Ask each stakeholder to identify other stakeholders. By “peeling the onion” in this manner you can quickly identify all stakeholders so that you don't miss important perspectives and associated requirements.  This will help you identify and resolve conflicting requirements as early as possible.

These are other possible sources of ideas for requirements:

  • Domain experts
  • Industry analysts
  • Information about competitors

The last item often includes information about the current system that competitors are using to solve the business problem.

Requirements-gathering techniques

After you have identified these sources, there are several techniques that you can use to gather requirements (also see [TEL06]). However, it is important to recognize that requirement gathering is an iterative process, and there is no single technique that is universally applicable [HIC03].

Success tips:
Do it now, keep it small, and iterate.

Capture requirements, and then collaborate with the stakeholders to correct and improve them. You can capture requirements in one or more of these ways:

  • Conduct a brainstorming session
  • Interview users
  • Work in the target environment
  • Study analogous systems
  • Examine suggestions and problem reports
  • Talk to support teams
  • Study improvements made by users
  • Look for unintended uses
  • Conduct collaborative workshops
  • Demonstrate prototypes to stakeholders

Conduct a brainstorming session

Brainstorming is a short group session where all participants are allowed to say whatever they feel is important to the topic of discussion. After that, a facilitator leads the group in organizing and prioritizing the results. The following basic rules for brainstorming ensures better results:

  • Start out by clearly stating the objective of the brainstorming session.
  • Generate as many ideas as possible.
  • Let your imagination soar.
  • Do not allow criticism or debate while you are gathering information.
  • After you have gathered information, reshape and combine ideas.

Interview users

Face-to-face contact with users through individual interviews is the primary source of requirements and an important way to gather and validate their requirements.
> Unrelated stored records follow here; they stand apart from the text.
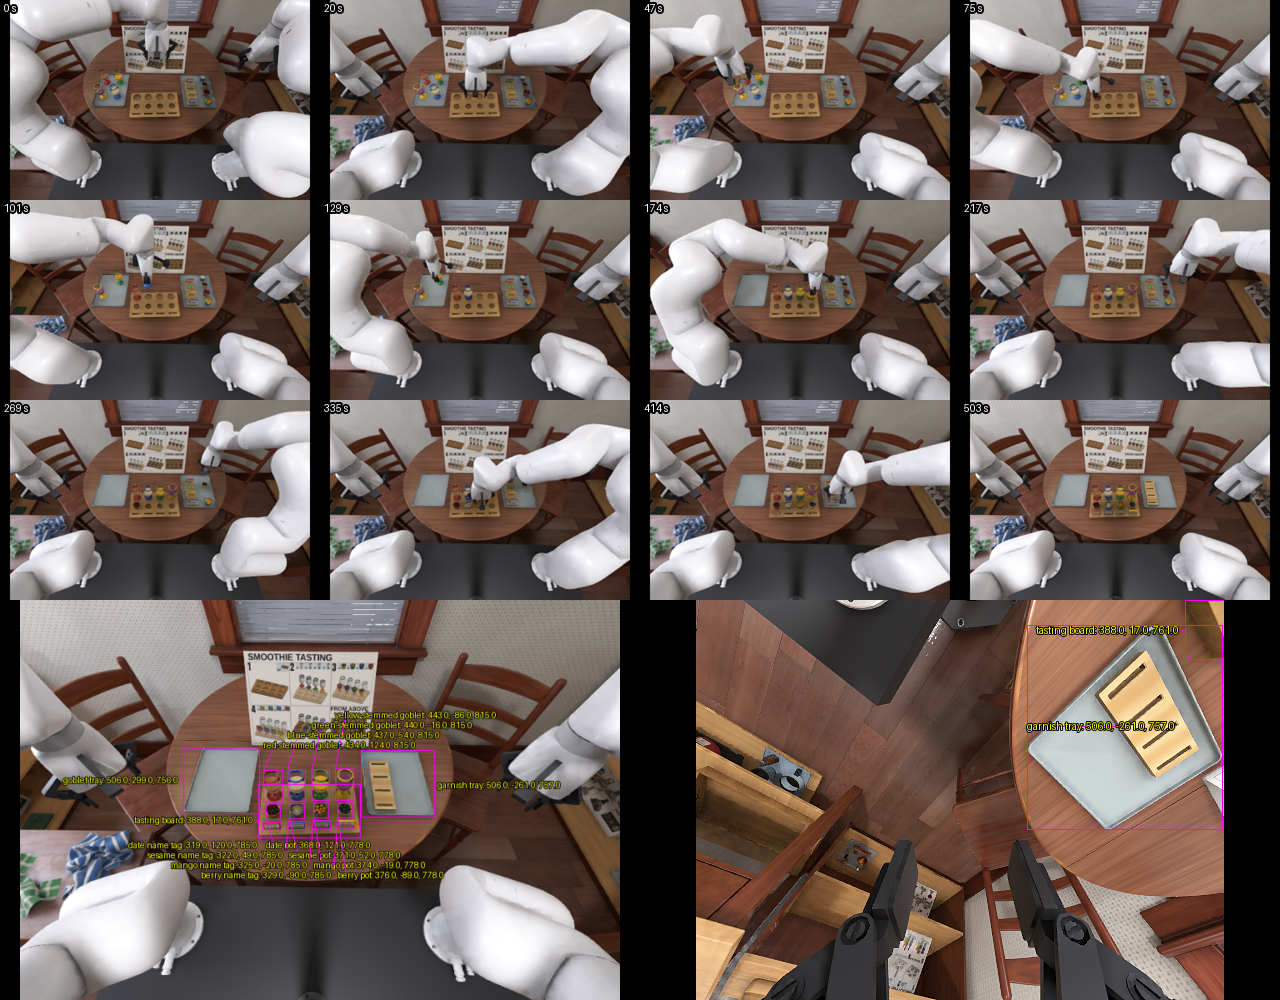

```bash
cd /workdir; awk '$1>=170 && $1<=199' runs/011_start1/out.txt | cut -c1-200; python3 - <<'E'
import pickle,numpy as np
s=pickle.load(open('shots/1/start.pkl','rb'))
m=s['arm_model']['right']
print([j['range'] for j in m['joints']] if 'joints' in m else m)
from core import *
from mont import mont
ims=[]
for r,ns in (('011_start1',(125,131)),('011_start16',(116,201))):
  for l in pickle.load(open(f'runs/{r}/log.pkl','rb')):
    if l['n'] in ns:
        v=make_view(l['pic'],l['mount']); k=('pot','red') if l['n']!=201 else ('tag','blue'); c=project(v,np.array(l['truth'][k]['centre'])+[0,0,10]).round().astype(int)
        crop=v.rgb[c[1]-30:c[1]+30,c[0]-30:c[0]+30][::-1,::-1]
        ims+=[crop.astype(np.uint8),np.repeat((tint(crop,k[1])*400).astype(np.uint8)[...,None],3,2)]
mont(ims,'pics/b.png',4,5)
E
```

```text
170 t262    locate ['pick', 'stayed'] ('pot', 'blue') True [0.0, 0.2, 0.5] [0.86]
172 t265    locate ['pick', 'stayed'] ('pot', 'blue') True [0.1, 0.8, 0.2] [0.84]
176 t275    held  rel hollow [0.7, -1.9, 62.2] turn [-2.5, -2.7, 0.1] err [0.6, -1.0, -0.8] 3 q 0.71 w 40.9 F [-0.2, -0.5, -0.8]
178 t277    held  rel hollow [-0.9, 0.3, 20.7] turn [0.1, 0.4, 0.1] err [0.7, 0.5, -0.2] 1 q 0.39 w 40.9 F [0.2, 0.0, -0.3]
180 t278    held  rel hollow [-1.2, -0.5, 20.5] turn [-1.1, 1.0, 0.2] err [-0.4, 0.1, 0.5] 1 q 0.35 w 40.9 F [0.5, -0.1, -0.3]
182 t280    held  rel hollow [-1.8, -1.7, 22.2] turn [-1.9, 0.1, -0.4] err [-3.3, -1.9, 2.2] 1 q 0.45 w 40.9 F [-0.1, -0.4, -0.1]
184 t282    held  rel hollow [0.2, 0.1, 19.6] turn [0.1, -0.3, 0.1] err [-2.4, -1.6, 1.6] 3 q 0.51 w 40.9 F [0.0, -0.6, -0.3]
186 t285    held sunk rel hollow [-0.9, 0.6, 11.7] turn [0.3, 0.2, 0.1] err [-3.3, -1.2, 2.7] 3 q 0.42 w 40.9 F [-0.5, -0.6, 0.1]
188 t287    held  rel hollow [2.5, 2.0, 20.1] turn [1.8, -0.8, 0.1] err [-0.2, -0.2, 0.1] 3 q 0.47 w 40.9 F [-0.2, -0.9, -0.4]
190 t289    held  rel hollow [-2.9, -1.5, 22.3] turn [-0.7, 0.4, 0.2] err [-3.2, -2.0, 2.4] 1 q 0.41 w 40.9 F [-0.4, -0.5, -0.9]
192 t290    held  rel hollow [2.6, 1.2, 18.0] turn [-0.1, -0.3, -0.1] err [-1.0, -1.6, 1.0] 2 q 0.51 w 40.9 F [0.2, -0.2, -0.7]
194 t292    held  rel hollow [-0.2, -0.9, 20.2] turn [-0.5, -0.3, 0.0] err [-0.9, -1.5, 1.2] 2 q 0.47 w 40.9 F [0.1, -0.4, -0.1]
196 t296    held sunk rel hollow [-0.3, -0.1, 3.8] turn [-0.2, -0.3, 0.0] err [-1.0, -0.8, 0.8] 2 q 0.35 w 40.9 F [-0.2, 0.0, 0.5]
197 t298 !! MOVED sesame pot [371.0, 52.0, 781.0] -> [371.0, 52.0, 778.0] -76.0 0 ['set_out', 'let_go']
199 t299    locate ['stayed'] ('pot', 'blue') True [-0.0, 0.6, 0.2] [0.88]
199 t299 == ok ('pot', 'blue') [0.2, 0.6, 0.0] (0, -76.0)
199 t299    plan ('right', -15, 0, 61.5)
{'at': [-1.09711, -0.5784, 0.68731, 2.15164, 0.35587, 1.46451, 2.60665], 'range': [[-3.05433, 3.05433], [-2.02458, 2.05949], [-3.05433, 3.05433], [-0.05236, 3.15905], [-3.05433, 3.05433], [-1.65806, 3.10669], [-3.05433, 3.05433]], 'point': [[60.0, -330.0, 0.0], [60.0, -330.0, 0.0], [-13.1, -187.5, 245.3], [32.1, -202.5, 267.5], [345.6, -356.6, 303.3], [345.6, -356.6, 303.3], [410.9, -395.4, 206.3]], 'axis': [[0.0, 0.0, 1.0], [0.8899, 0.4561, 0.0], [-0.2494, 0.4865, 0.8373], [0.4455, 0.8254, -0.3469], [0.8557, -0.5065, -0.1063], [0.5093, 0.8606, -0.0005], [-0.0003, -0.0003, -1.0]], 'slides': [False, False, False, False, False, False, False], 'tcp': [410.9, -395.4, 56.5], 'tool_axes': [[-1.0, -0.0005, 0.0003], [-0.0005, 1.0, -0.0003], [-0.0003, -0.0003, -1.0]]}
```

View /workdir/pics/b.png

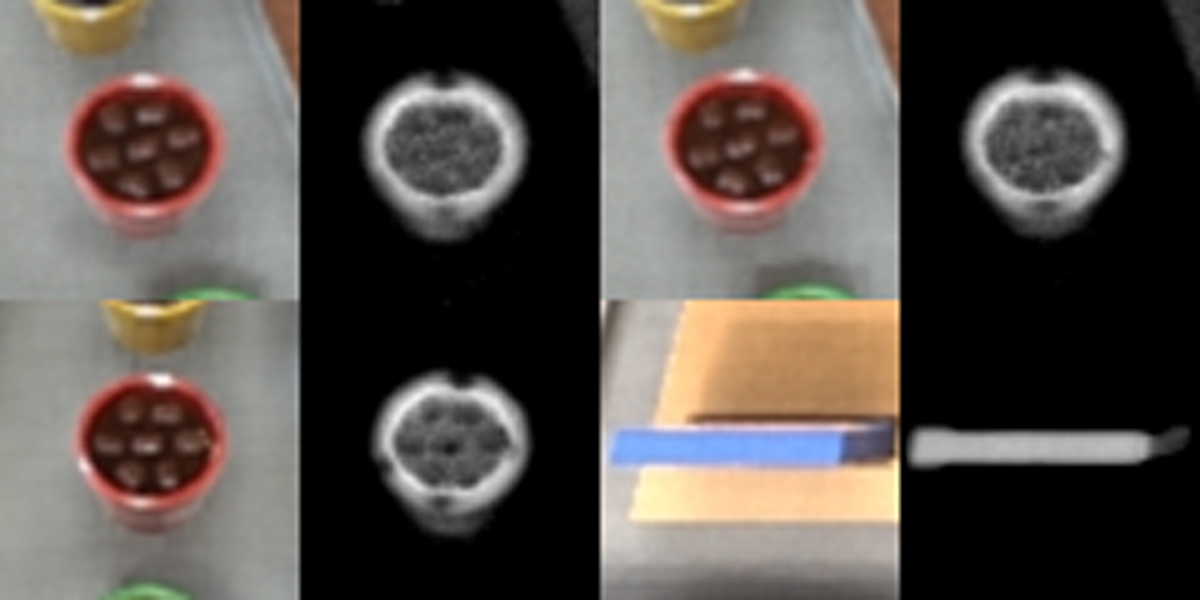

Remember that it is not the only possible technique and that you can conduct interviews many different ways. Develop a repertoire of styles to fit different situations. Unless you use the system yourself, you will need to make an effort to understand and experience the user's problem to describe it clearly and correctly.

Start with unstructured interviews to gain an understanding of the work environment.  Ask stakeholders about their jobs and the problems that they face. Structured interviews, using a prepared set of questions, can be used later to fill in the gaps of your knowledge.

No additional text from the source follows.